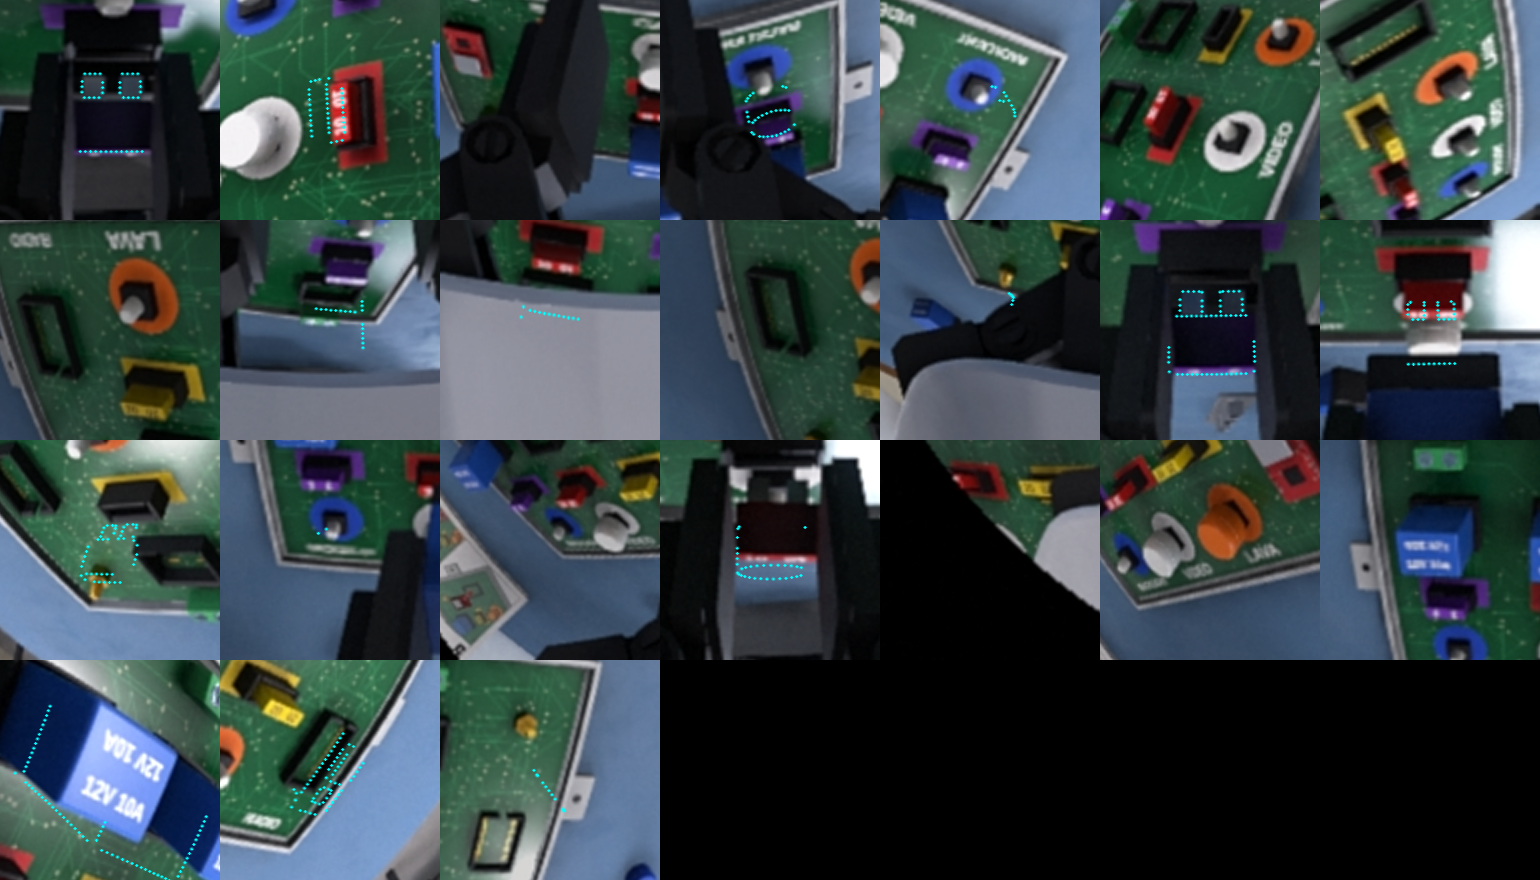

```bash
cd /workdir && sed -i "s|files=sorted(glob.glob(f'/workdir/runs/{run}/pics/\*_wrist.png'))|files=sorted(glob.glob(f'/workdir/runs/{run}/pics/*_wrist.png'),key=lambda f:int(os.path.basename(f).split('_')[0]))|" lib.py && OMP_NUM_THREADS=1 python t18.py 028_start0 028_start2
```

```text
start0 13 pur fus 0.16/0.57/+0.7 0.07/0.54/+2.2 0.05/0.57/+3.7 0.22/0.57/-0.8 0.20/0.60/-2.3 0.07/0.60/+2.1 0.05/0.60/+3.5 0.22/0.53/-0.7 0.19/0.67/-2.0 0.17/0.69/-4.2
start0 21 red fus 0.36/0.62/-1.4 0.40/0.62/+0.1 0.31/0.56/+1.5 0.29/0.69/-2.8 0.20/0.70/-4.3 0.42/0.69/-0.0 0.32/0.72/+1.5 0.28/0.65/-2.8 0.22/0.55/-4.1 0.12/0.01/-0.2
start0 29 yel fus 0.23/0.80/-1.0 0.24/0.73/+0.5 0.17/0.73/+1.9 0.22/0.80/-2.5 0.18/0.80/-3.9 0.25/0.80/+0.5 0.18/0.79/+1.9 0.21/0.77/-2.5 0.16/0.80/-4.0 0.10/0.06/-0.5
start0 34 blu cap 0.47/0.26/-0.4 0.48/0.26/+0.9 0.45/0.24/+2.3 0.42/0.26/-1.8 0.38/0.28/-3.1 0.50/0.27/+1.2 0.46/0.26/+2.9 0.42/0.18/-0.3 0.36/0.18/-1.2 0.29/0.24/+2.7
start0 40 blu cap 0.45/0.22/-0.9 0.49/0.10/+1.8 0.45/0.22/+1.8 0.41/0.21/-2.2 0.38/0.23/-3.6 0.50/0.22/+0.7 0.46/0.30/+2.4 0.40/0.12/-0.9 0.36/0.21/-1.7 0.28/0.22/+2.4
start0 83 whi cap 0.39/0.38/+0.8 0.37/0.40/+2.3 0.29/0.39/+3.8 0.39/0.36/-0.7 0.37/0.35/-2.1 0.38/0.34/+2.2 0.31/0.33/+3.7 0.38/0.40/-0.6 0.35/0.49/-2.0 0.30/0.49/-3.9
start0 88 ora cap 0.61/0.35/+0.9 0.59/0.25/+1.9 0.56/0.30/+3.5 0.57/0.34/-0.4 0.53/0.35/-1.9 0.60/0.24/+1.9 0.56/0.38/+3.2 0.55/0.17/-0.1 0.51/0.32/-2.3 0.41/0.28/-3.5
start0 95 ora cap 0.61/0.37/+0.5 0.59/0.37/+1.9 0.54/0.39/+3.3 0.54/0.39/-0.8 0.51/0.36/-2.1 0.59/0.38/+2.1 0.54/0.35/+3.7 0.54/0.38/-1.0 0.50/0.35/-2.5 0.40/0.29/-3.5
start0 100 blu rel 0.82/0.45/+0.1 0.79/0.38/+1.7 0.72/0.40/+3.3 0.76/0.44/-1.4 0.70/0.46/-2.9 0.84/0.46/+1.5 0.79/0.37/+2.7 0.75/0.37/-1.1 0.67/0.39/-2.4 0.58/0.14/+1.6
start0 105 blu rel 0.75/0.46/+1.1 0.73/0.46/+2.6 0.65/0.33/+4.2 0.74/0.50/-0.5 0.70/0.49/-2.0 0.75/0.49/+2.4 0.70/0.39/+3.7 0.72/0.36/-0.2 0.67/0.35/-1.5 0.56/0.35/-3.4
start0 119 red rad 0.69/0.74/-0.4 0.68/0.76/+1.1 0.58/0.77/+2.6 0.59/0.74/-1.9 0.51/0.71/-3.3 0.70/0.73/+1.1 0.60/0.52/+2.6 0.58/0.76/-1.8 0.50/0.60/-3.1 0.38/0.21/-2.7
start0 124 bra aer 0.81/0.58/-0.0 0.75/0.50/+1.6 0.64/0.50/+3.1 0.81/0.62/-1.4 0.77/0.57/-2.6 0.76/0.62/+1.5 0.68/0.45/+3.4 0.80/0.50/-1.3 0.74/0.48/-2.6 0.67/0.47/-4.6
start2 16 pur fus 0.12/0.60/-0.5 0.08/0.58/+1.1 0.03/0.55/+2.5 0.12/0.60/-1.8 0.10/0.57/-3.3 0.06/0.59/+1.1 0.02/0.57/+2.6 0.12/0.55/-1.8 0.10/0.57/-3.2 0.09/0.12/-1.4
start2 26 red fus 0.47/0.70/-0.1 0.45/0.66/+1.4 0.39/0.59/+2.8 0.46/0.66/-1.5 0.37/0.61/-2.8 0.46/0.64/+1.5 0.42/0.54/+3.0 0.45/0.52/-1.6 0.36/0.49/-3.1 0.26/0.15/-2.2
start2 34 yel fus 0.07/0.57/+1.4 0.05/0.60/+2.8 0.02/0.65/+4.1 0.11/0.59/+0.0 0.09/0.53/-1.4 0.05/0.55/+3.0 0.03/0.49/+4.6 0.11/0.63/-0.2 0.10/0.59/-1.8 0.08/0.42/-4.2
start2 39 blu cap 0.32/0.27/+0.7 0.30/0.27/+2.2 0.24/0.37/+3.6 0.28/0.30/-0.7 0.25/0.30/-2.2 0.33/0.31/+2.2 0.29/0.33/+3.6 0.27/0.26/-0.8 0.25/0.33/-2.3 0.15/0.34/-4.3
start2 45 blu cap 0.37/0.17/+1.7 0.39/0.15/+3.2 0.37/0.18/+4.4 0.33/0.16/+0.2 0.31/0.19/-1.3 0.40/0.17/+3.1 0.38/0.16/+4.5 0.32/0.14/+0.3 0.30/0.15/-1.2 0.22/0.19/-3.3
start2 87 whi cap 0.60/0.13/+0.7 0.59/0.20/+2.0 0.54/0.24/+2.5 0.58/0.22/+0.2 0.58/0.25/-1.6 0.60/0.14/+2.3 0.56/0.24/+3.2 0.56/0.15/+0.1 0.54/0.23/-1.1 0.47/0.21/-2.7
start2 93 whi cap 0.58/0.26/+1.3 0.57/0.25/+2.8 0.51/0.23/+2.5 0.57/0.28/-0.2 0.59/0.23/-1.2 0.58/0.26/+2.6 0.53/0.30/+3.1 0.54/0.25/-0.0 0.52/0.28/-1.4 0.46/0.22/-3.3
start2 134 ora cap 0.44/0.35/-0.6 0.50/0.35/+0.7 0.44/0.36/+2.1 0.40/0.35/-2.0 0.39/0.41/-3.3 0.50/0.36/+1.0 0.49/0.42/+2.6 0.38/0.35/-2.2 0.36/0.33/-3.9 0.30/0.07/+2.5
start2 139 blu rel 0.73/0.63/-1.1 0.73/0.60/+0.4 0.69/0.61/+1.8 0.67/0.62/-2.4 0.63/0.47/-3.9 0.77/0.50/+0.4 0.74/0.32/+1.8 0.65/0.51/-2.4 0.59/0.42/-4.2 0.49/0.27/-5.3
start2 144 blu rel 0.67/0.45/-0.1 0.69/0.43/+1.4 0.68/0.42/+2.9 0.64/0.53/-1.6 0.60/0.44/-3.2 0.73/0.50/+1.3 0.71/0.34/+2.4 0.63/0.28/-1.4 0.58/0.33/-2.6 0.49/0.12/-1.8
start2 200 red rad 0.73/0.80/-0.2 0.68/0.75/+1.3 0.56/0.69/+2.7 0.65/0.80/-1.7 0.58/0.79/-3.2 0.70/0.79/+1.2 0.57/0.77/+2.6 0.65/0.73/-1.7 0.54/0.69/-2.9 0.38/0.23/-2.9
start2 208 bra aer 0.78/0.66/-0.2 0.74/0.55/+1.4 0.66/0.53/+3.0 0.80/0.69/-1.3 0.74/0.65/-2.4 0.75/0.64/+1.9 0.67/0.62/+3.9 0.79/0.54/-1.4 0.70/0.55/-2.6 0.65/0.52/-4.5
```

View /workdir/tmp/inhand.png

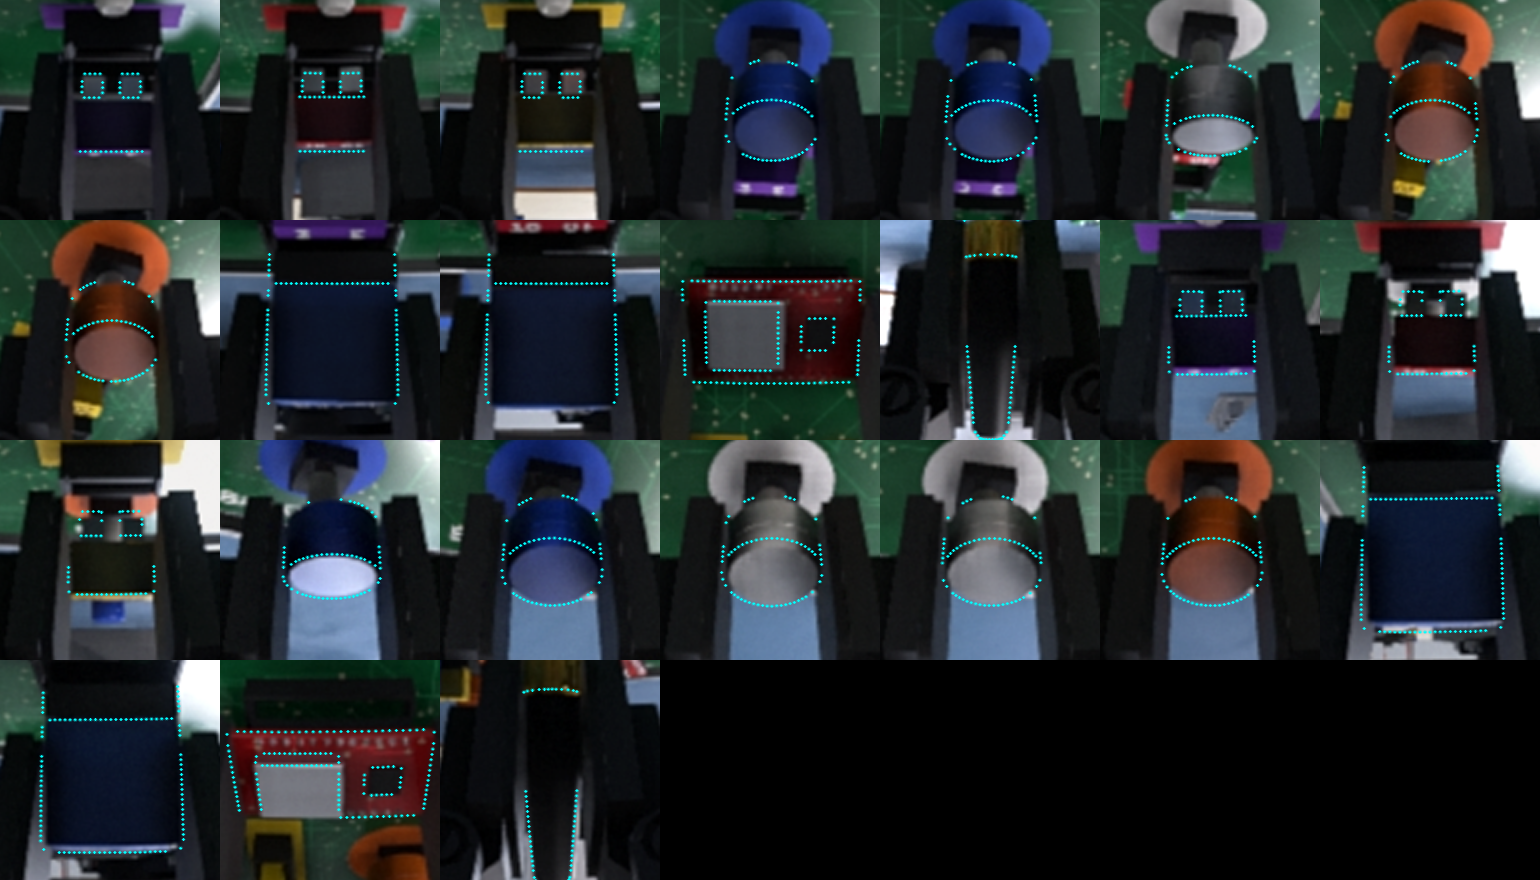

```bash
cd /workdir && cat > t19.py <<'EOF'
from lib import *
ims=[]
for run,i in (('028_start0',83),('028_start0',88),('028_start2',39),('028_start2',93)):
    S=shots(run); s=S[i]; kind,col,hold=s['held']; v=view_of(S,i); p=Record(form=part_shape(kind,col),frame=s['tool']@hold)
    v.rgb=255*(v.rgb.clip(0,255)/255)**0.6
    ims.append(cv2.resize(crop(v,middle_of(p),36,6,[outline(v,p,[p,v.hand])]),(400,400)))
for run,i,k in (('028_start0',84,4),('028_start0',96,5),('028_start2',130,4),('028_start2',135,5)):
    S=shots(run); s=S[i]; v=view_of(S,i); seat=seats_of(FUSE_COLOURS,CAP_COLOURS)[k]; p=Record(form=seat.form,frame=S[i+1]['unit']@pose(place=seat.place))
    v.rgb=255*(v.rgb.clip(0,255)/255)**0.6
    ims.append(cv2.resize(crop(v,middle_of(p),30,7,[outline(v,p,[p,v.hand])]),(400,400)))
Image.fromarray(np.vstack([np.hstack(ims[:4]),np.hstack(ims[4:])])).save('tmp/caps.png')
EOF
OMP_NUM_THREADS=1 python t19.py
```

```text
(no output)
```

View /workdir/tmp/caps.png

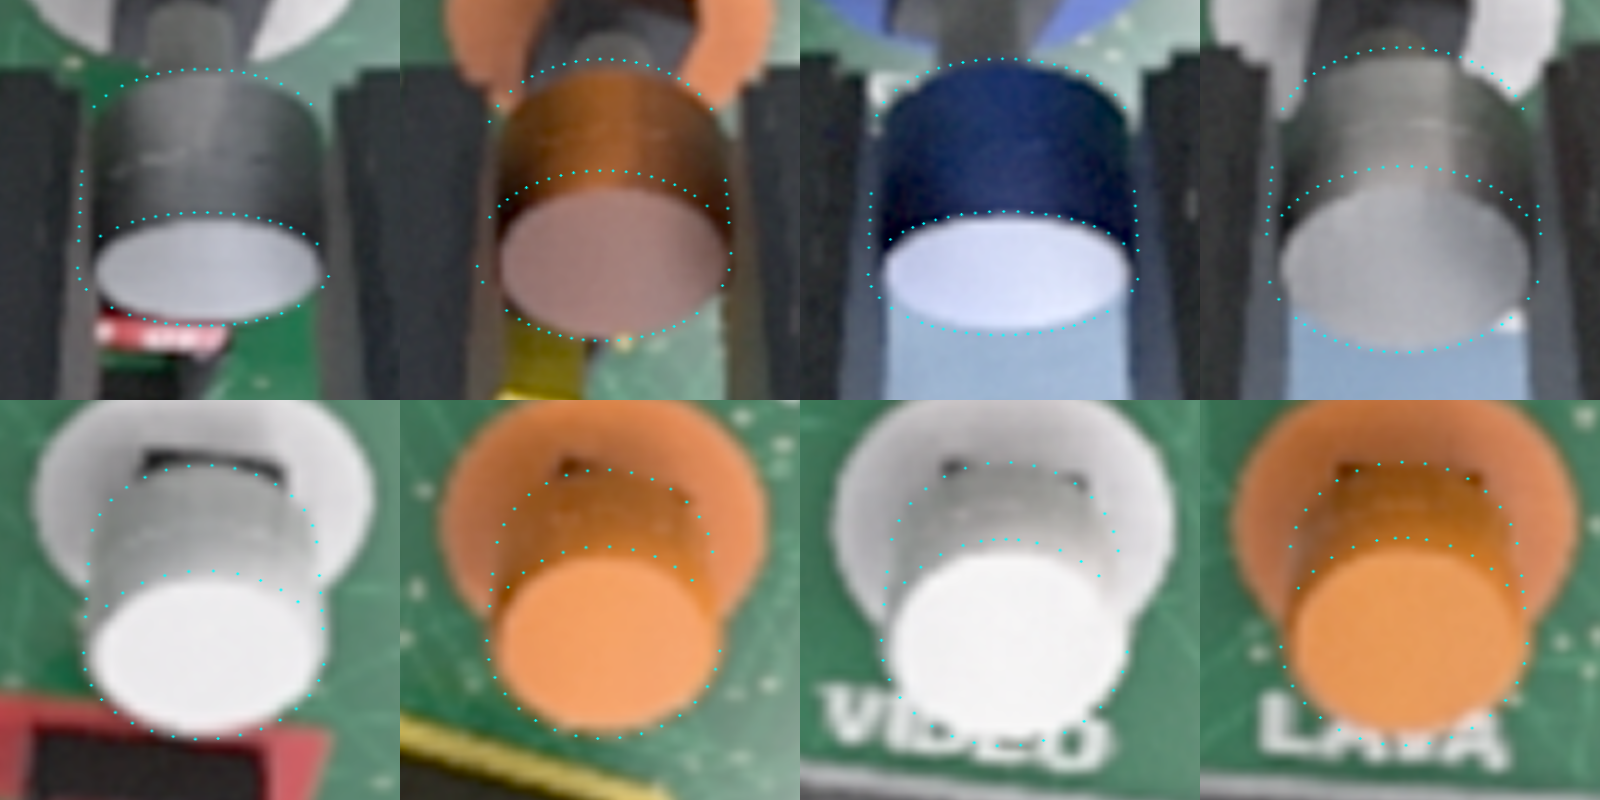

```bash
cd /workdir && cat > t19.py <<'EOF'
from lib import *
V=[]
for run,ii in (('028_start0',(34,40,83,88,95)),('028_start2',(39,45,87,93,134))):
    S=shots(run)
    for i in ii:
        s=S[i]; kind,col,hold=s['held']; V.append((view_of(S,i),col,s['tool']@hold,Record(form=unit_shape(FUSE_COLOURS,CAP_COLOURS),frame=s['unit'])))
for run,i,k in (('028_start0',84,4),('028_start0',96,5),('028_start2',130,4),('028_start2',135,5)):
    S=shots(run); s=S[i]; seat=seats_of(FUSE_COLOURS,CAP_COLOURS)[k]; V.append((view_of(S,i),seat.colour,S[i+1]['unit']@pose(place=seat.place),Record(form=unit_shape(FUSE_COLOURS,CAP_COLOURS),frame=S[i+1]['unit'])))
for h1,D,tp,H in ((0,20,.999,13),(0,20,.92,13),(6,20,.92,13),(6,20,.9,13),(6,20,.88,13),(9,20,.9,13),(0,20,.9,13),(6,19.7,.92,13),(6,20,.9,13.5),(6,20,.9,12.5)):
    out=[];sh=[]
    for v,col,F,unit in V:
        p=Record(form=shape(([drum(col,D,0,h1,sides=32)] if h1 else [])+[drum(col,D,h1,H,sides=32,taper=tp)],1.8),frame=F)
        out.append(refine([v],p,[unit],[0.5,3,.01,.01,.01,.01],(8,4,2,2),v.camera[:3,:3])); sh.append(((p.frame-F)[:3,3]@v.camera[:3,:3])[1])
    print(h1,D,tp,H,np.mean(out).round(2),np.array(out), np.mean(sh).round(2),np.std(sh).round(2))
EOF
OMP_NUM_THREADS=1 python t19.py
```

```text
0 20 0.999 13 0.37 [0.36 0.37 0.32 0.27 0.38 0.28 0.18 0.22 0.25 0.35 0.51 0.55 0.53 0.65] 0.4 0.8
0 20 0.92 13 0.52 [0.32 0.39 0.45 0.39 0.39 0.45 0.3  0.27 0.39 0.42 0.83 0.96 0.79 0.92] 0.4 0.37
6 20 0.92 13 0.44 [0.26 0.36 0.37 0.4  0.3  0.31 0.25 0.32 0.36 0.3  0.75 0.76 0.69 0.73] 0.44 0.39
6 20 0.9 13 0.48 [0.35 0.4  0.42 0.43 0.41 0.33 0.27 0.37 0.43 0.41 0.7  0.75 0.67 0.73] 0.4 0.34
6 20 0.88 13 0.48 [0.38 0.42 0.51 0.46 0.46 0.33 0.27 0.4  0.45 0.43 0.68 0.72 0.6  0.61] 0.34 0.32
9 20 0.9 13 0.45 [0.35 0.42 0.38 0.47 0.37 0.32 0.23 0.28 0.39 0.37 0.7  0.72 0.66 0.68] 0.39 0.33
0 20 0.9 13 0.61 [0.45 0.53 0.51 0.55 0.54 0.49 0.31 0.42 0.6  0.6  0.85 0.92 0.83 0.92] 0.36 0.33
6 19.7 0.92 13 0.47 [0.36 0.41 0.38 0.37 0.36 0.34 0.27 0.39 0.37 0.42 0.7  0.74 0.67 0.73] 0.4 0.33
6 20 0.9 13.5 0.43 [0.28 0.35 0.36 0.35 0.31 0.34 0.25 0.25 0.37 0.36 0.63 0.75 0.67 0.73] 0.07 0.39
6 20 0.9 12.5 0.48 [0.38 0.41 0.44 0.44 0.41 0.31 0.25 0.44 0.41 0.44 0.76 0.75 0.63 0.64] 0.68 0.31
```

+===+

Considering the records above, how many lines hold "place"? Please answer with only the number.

2